On ne s’arrêtera pas sur les menottes et leur application sélective, sur les voitures publiques ou personnelles, sur le nombre de véhicules de police qui avait pénétré la cour d’Angus Road, sur l’autorisation accordée à Kobita Jugnauth de rentrer chez elle, tout ce qui peut légitimement susciter des interrogations de la part des plus avisés comme du citoyen lambda, mais il y a des éléments du fonctionnement de cette Financial Crimes Commission (FCC), héritée du gouvernement MSM qui ont de quoi intriguer.
La FCC a, désormais, un responsable de communication et la politique informationnelle consiste à poster des news sur le site officiel de la commission. À première vue, rien à redire, mais là où l’on est obligé de s’interroger, c’est lorsqu’elle médiatise sa décision de demander des “notice on departure” au bureau des passeports et de l’immigration pour des personnes qui sont dans son viseur. Et qu’elle en fait part publiquement sur son site.
C’est comme cela que tous les Mauriciens ont appris, depuis bientôt deux mois, que – dans le sillage de l’affaire MIC et de Pulse Analytics – une interdiction de quitter le territoire pesait sur l’ancien ministre des Finances, Renganaden Padayachy et que son ancien collègue Maneesh Gobin était lui aussi soumis aux mêmes restrictions dans l’affaire Stag Party. Depuis, rien, et cela a de quoi donner lieu à toutes les conjectures.

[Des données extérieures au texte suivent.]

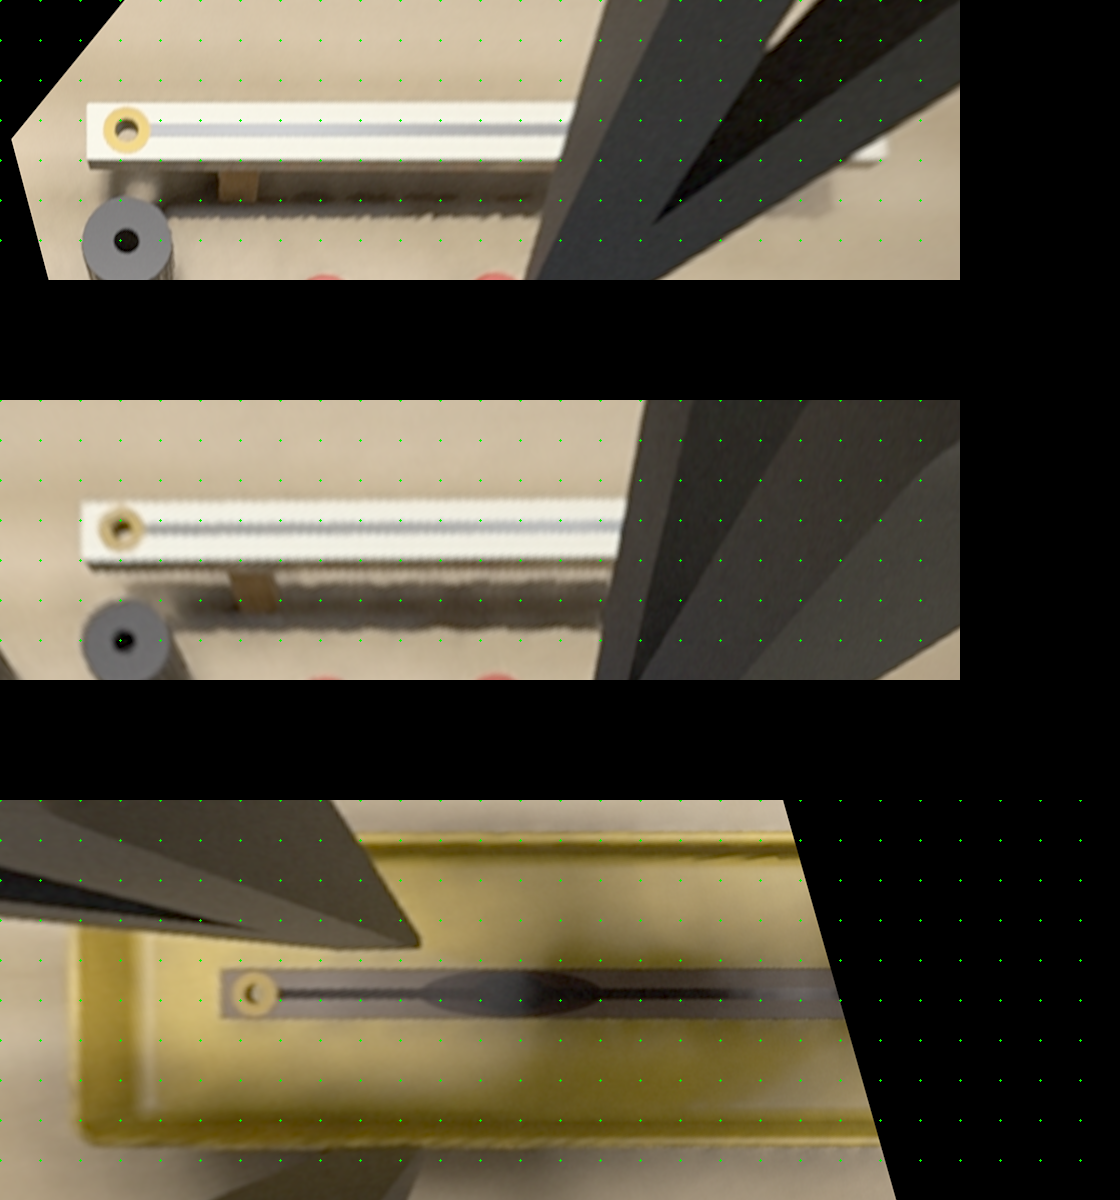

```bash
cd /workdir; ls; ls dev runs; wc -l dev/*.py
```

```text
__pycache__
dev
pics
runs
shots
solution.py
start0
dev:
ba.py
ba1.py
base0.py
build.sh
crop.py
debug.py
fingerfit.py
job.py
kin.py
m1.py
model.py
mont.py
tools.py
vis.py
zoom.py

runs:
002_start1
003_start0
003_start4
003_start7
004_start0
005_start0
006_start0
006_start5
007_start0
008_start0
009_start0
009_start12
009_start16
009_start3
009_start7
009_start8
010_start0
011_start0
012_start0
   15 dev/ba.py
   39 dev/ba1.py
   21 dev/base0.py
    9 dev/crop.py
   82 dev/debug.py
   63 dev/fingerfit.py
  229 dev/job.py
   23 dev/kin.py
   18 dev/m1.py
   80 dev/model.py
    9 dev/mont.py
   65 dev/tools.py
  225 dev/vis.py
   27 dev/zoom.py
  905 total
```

Samedi dernier, avant même les perquisitions effectuées chez les principaux protagonistes de l’affaire des valises à millions, la liste des personnes interdites de quitter le pays était rendue publique. Si trois des concernés ont effectué des passages au Réduit Triangle, le quatrième nommé, Basoodeo Seetaram, n’a pas encore été convoqué. Il est toujours au large, comme Vinash Gopee, le tout dernier proche du leader du MSM à faire l’objet d’un “notice in departure”.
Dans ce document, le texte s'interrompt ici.